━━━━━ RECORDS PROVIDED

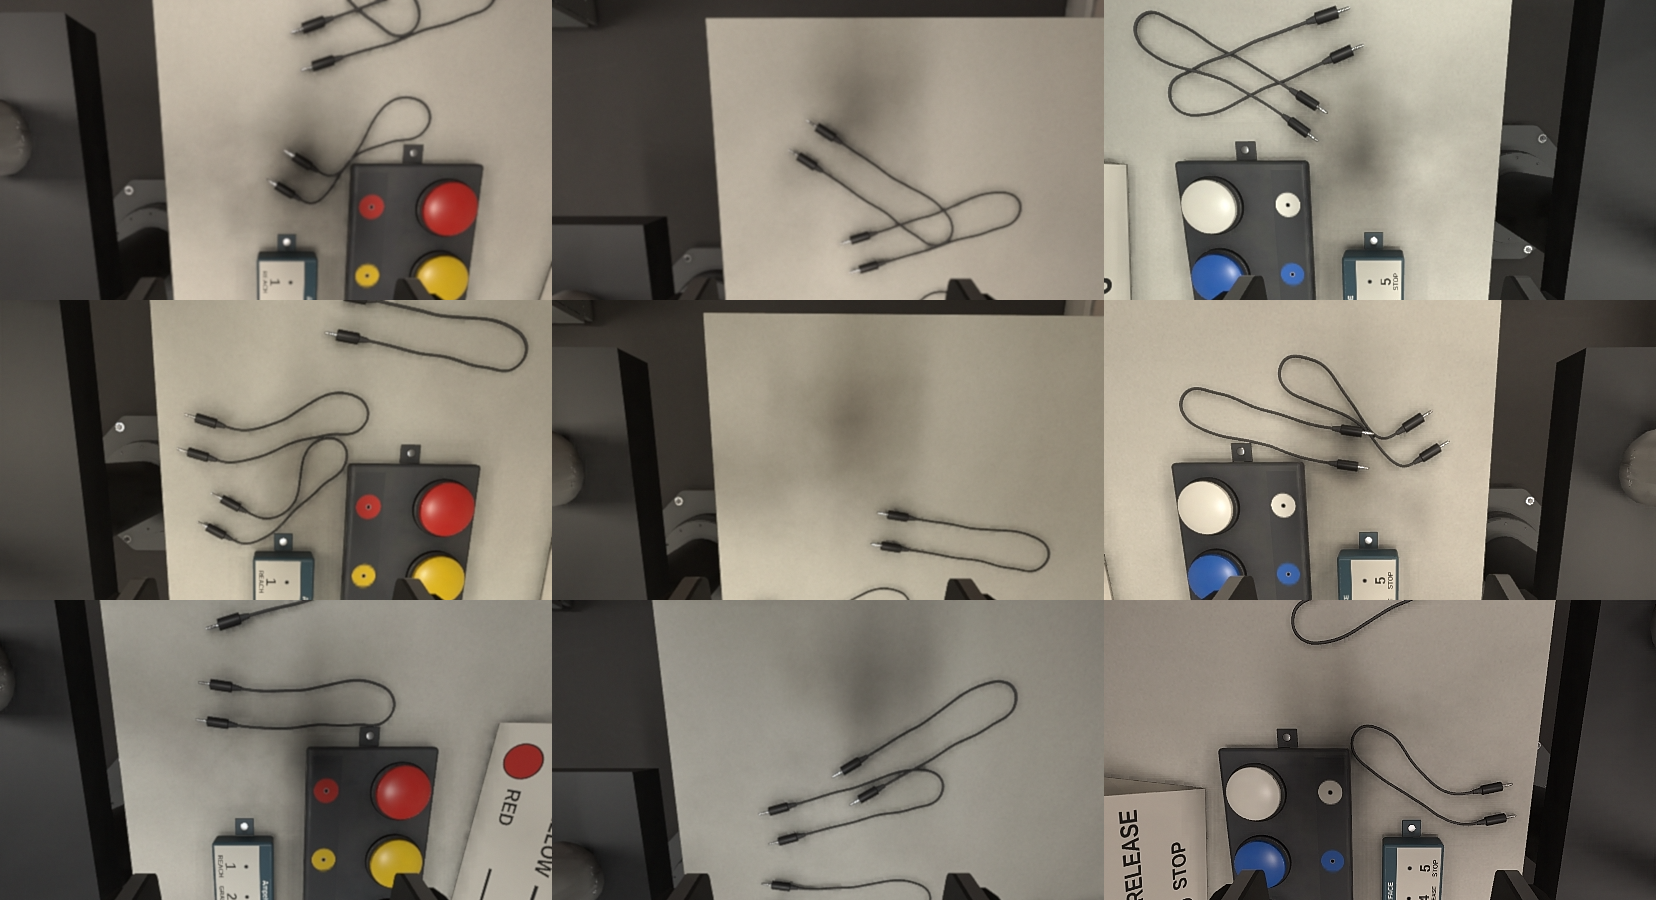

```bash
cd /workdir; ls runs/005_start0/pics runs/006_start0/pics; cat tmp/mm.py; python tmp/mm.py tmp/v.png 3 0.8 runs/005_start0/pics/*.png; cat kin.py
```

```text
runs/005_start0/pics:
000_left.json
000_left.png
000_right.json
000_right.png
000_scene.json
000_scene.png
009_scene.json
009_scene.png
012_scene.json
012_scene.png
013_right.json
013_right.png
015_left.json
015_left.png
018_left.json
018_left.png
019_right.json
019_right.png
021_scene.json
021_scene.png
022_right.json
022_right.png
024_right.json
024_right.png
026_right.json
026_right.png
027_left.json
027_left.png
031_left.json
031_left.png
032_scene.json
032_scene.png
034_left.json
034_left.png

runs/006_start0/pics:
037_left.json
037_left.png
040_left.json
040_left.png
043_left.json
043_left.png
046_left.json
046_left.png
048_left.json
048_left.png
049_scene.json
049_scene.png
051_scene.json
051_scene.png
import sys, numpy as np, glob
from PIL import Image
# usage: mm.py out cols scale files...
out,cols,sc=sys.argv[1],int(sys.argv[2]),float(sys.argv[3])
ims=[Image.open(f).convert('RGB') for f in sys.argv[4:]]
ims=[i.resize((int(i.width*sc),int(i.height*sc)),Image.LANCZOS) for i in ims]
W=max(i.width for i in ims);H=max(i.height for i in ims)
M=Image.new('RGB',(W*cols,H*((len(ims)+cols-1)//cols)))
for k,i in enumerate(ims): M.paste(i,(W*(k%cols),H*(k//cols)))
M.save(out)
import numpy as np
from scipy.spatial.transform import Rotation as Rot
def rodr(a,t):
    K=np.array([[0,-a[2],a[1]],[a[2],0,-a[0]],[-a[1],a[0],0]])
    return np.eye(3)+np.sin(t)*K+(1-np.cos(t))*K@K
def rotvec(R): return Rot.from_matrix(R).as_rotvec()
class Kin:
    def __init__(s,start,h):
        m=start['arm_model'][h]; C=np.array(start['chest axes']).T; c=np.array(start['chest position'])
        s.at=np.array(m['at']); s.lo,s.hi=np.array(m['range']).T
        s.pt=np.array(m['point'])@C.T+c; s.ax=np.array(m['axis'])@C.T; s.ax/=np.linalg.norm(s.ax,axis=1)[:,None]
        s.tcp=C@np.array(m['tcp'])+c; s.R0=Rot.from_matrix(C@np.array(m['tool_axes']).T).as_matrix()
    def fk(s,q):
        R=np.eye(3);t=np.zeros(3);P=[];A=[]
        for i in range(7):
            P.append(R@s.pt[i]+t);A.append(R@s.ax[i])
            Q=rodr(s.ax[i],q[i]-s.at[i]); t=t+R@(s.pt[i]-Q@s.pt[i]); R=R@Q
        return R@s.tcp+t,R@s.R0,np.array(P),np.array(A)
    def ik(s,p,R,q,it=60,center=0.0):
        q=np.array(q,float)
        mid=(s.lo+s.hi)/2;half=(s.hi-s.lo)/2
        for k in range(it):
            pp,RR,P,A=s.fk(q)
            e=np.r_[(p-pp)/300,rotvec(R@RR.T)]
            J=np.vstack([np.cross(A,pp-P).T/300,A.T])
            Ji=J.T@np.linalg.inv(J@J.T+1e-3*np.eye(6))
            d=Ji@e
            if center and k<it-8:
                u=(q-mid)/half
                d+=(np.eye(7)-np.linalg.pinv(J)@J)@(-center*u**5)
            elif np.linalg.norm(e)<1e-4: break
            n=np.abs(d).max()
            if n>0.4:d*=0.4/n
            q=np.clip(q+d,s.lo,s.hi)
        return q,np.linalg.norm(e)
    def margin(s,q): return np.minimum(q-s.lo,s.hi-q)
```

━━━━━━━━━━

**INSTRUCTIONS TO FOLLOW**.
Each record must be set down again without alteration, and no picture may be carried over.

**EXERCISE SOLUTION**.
```bash
cd /workdir; ls runs/005_start0/pics runs/006_start0/pics; cat tmp/mm.py; python tmp/mm.py tmp/v.png 3 0.8 runs/005_start0/pics/*.png; cat kin.py
```

```text
runs/005_start0/pics:
000_left.json
000_left.png
000_right.json
000_right.png
000_scene.json
000_scene.png
009_scene.json
009_scene.png
012_scene.json
012_scene.png
013_right.json
013_right.png
015_left.json
015_left.png
018_left.json
018_left.png
019_right.json
019_right.png
021_scene.json
021_scene.png
022_right.json
022_right.png
024_right.json
024_right.png
026_right.json
026_right.png
027_left.json
027_left.png
031_left.json
031_left.png
032_scene.json
032_scene.png
034_left.json
034_left.png

runs/006_start0/pics:
037_left.json
037_left.png
040_left.json
040_left.png
043_left.json
043_left.png
046_left.json
046_left.png
048_left.json
048_left.png
049_scene.json
049_scene.png
051_scene.json
051_scene.png
import sys, numpy as np, glob
from PIL import Image
# usage: mm.py out cols scale files...
out,cols,sc=sys.argv[1],int(sys.argv[2]),float(sys.argv[3])
ims=[Image.open(f).convert('RGB') for f in sys.argv[4:]]
ims=[i.resize((int(i.width*sc),int(i.height*sc)),Image.LANCZOS) for i in ims]
W=max(i.width for i in ims);H=max(i.height for i in ims)
M=Image.new('RGB',(W*cols,H*((len(ims)+cols-1)//cols)))
for k,i in enumerate(ims): M.paste(i,(W*(k%cols),H*(k//cols)))
M.save(out)
import numpy as np
from scipy.spatial.transform import Rotation as Rot
def rodr(a,t):
    K=np.array([[0,-a[2],a[1]],[a[2],0,-a[0]],[-a[1],a[0],0]])
    return np.eye(3)+np.sin(t)*K+(1-np.cos(t))*K@K
def rotvec(R): return Rot.from_matrix(R).as_rotvec()
class Kin:
    def __init__(s,start,h):
        m=start['arm_model'][h]; C=np.array(start['chest axes']).T; c=np.array(start['chest position'])
        s.at=np.array(m['at']); s.lo,s.hi=np.array(m['range']).T
        s.pt=np.array(m['point'])@C.T+c; s.ax=np.array(m['axis'])@C.T; s.ax/=np.linalg.norm(s.ax,axis=1)[:,None]
        s.tcp=C@np.array(m['tcp'])+c; s.R0=Rot.from_matrix(C@np.array(m['tool_axes']).T).as_matrix()
    def fk(s,q):
        R=np.eye(3);t=np.zeros(3);P=[];A=[]
        for i in range(7):
            P.append(R@s.pt[i]+t);A.append(R@s.ax[i])
            Q=rodr(s.ax[i],q[i]-s.at[i]); t=t+R@(s.pt[i]-Q@s.pt[i]); R=R@Q
        return R@s.tcp+t,R@s.R0,np.array(P),np.array(A)
    def ik(s,p,R,q,it=60,center=0.0):
        q=np.array(q,float)
        mid=(s.lo+s.hi)/2;half=(s.hi-s.lo)/2
        for k in range(it):
            pp,RR,P,A=s.fk(q)
            e=np.r_[(p-pp)/300,rotvec(R@RR.T)]
            J=np.vstack([np.cross(A,pp-P).T/300,A.T])
            Ji=J.T@np.linalg.inv(J@J.T+1e-3*np.eye(6))
            d=Ji@e
            if center and k<it-8:
                u=(q-mid)/half
                d+=(np.eye(7)-np.linalg.pinv(J)@J)@(-center*u**5)
            elif np.linalg.norm(e)<1e-4: break
            n=np.abs(d).max()
            if n>0.4:d*=0.4/n
            q=np.clip(q+d,s.lo,s.hi)
        return q,np.linalg.norm(e)
    def margin(s,q): return np.minimum(q-s.lo,s.hi-q)
```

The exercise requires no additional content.